Sanger has taught philosophy at Ohio State University and was an early strategist for the expert-authored Encyclopedia of Earth. He has worked on developing educational projects for individuals behind WatchKnowLearn. He has designed a web-based reading program named Reading Bear which aims to teach children how to read. In February 2013, he attempted to start a news crowdsourcing project named Infobitt; it ran out of money in mid-2015 without the code being ready to handle a fullscale launch.
Sanger was born in Bellevue, Washington. His father was a marine biologist and his mother cared for the children. When he was seven years old, the family moved to Anchorage, Alaska. At an early age, he was interested in philosophical topics.

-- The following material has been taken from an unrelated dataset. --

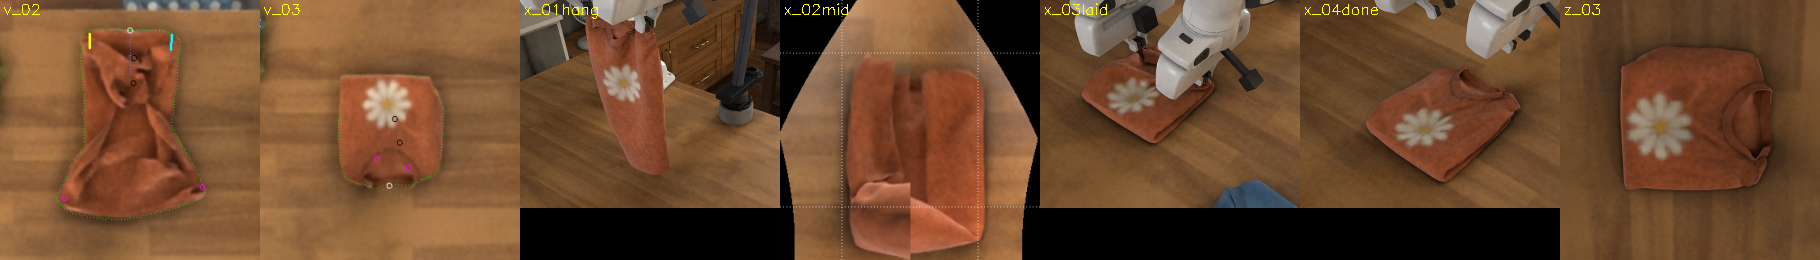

He graduated from high school in 1986 and went off to Reed College, majoring in philosophy. In college he became interested in the Internet and its publishing abilities. He set up a listserver as a medium for students and tutors to meet up for "expert tutoring" and "to act as a forum for discussion of tutorials, tutorial methods, and the possibility and merits of a voluntary, free network of individual tutors and students finding each other via the Internet for education outside the traditional university setting." He started and moderated a philosophy discussion list, the Association for Systematic Philosophy. Sanger wrote in 1994 a manifesto for the discussion group: "The history of philosophy is full of disagreement and confusion. One reaction by philosophers to this state of things is to doubt whether the truth about philosophy can ever be known, or whether there is any such thing as the truth about philosophy. But there is another reaction: one may set out to think more carefully and methodically than one's intellectual forebears."